About our Daughter

I am mother to four wonderful daughters, ages 17, 19, 21, and 23, and wife to the greatest husband on earth. God has given us a special child to raise one who was diagnosed with early-onset bipolar disorder at the age of seven, though she showed signs of it from the age of fifteen months. She also has ADHD, Sensory Integration Disorder (sensory seeking), Dyslexia, and Non-Verbal Learning Disorder-NOS, all typical comorbidities for a bipolar child. In spite of the trials, she enjoys lacrosse, running (finished her first marathon in October of 2014!), and reading and writing her own books. I will share with you the many joys and sorrows we have faced and will face in the future with the hope that you may find better understanding about this mental illness caused by both chemical and structural abnormalities in the brain. I desire that you will be encouraged by this blog if you are also dealing with a bipolar child. Thank you for reading and sharing in our journey.

How Did You Know She Was Bipolar So Young?

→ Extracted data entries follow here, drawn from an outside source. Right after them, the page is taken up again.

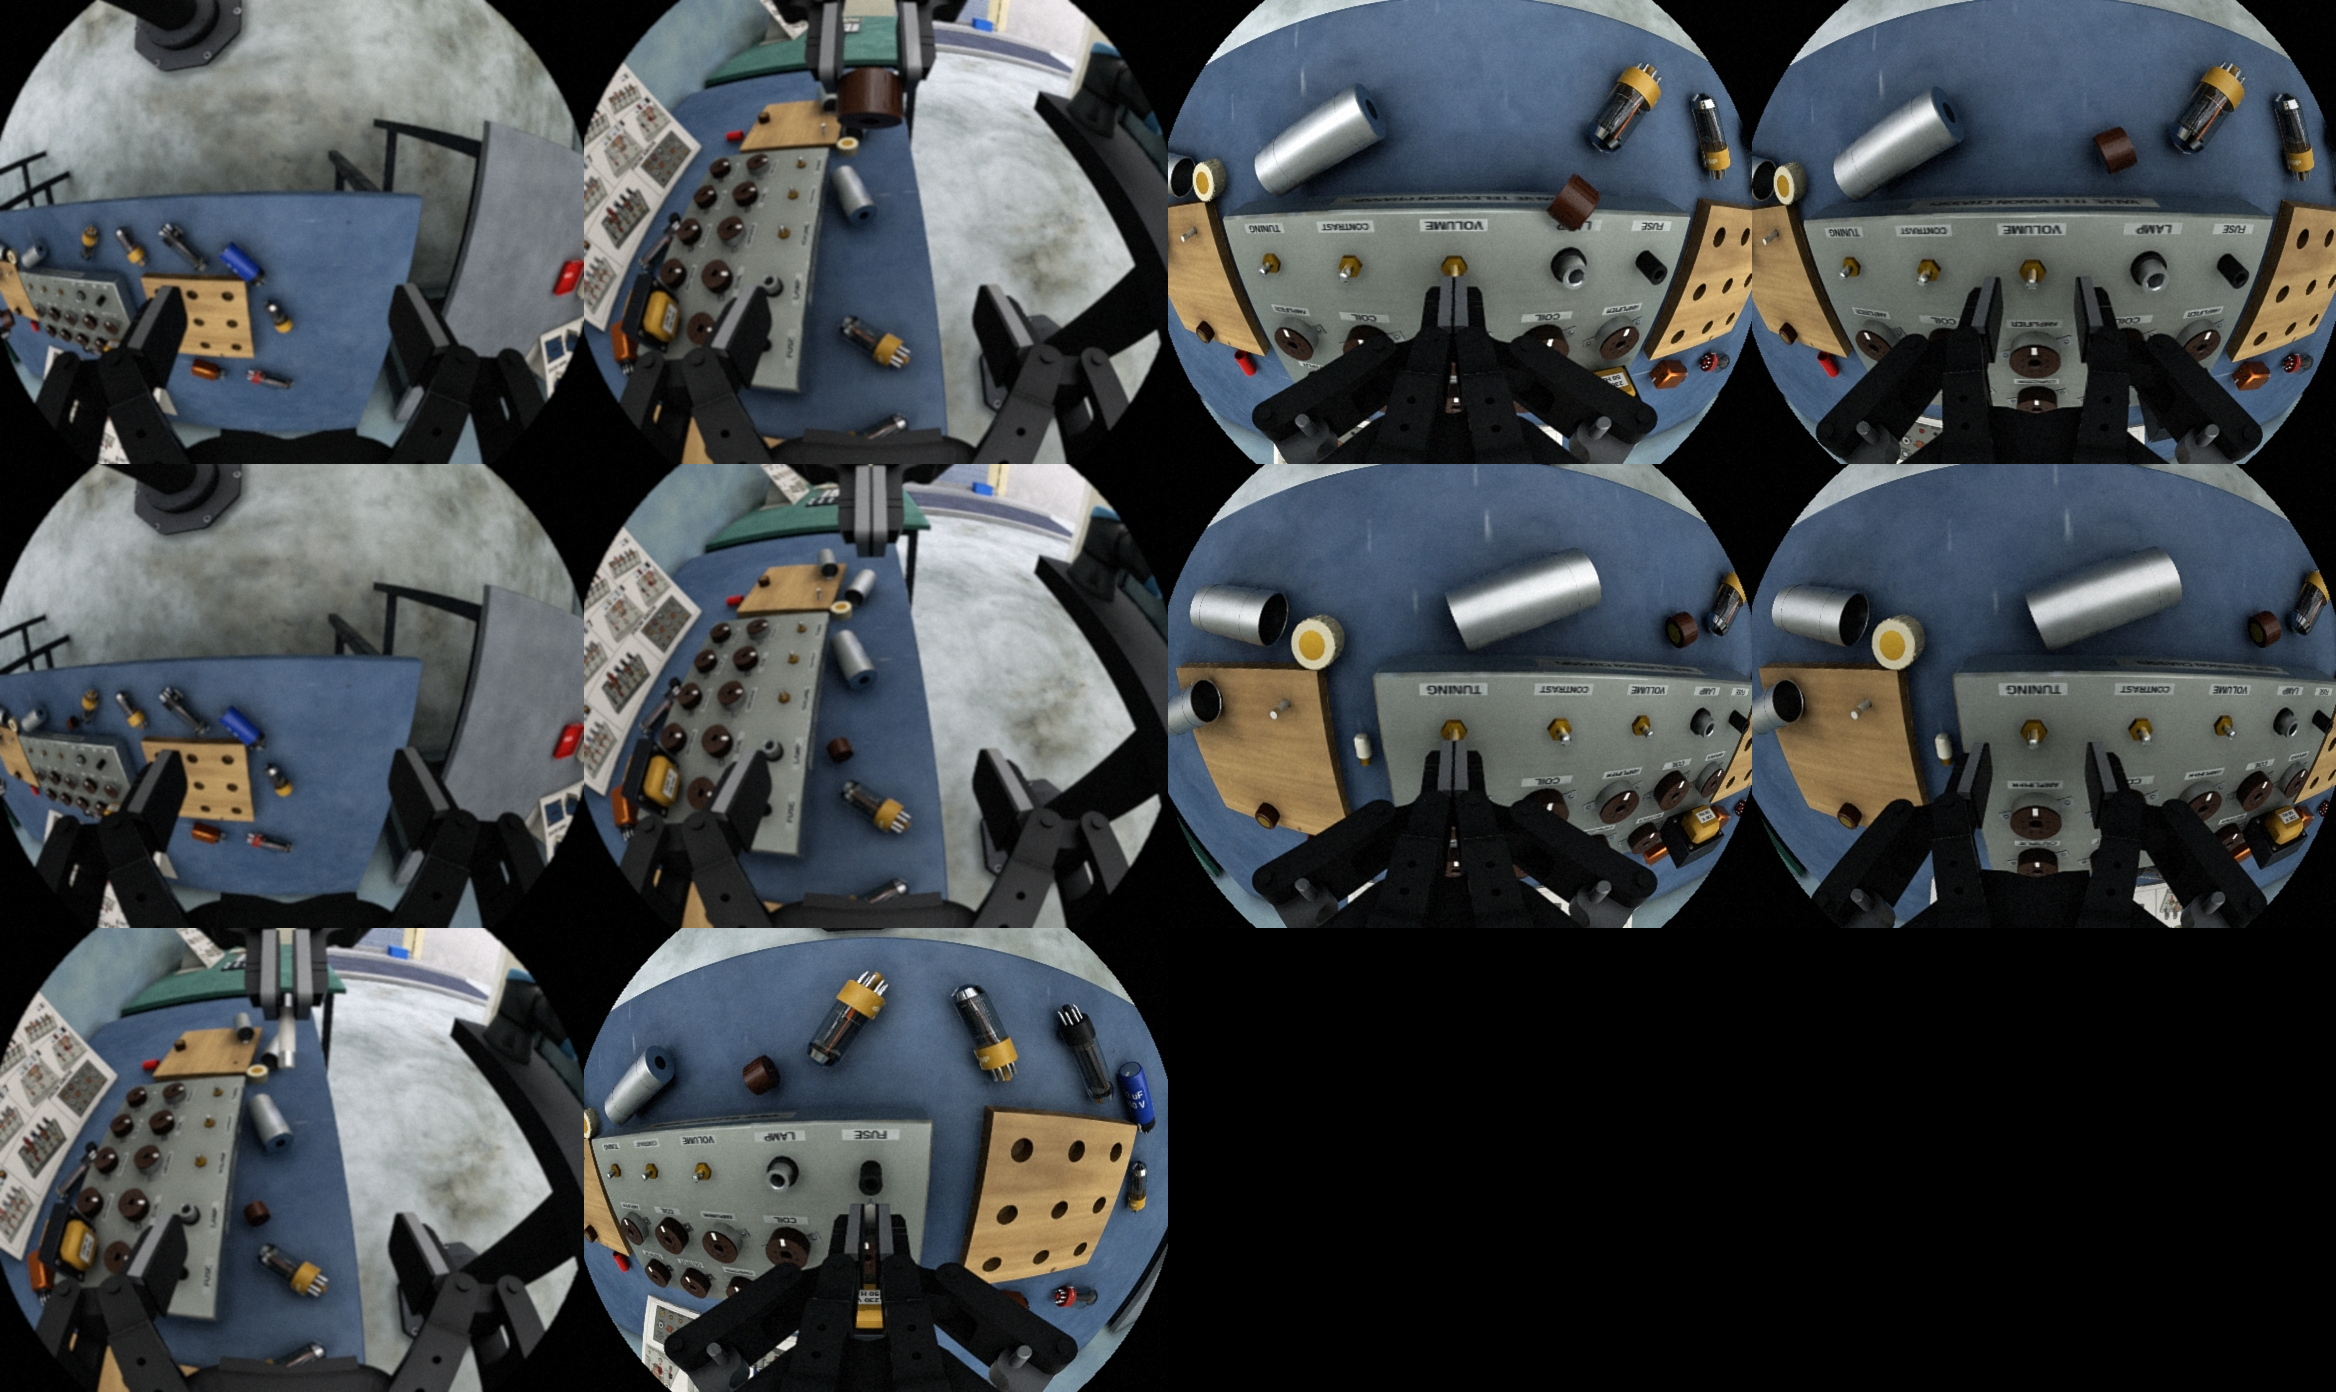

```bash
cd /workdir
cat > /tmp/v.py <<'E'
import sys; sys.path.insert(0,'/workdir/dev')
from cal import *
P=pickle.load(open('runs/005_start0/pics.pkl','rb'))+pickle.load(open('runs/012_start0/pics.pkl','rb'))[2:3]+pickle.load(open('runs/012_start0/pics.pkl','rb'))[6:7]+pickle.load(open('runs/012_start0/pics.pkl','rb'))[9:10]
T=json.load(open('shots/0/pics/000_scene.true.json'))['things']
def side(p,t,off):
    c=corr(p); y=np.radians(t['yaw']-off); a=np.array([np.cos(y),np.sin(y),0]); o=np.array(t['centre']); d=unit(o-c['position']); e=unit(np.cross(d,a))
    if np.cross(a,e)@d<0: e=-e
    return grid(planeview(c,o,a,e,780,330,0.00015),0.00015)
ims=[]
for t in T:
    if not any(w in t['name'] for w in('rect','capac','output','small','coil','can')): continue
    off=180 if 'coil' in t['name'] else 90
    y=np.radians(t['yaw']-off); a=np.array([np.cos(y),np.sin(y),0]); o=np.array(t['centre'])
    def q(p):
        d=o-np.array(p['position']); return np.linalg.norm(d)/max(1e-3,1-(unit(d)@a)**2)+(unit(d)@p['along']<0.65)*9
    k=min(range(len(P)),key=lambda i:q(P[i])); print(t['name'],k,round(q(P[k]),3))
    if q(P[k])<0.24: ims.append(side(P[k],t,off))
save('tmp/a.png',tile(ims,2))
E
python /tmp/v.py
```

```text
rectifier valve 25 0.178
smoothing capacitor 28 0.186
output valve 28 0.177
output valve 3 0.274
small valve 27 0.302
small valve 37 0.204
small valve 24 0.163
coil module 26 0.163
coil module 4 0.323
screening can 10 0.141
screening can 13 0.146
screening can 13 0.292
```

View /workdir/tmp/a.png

I wrote a long explanation of how we came to this bipolar diagnosis in a child so young under my post of March 19th of 2009. If your child or a child you know bears similarities, please seek out a good psychiatrist and don't wait for "things to get better." Often they will simply get worse, and the longer a child is unmedicated, the more damage their brain can accrue. Early diagnoses and treatment are key to providing these children with a chance at a successful life later as a teen and an adult.
Never change, start or stop a medication without the approval of your child's physician!

Monday, March 11, 2013

What is My Responsibility? What is hers

I have a feeling I need to stop hovering.  I am hovering over Caroline constantly: "Have you done this, have you done that, when is this due, don't forget to include this in your paper..." etc, ad nauseum.  I am so stressed out over whether or not she will be able to keep her grades up enough to play lacrosse that my stomach hurts.  I just don't want to deal with the fall out if she ends up sitting on the bench for the season.  The end of the quarter is officially the 15th.  I think we will have some wiggle room next week as far as turning stuff in.  But I can't even breathe today.  Having a hard time letting go of her, of my desire to make sure everything is done, done correctly, turned in within a reasonable amount of time.  This is exhausting.  Makes you just want to crawl in bed and pull the covers up over your head until school gets out for the summer.  I can't believe we have two more years of this.  I would love to think she won't need us to hover over her after the end of this semester, but I can't imagine her doing this on her own.   She misses the fine details of big assignments.  I don't know how she is going to handle college at this point.

And as we are looking to buy a house this summer, we are realizing we have to deeply lower our expectations of what we can afford now that he is in full time ministry.  I am having a hard time with this because I certainly don't want another fixer-upper.  We have had enough of that .  Raising Caroline is stressful enough.  We don't have the energy to deal with an old house that needs a lot of remodeling and repairs. Ugh!  You would hope that something in our lives would be easy!

Went to the gym to try to de-stress and it didn't help.  Drove around looking at houses and that really didn't help as everything I liked was way out of our price range.  Came home to my messy house and that didn't help.  I need Jesus today.



2 comments:

Katie said...

We've done 3 massive fixers - oh I don't want to tackle that again, financially or emotionally. I really feel your frustration with that. If we lived near each other I would totally help paint and do stuff like that! :) praying for peace for your soul. God already has a place just right for you!

Megan said...

Yes, no big fixer uppers for us! Too much time and money!!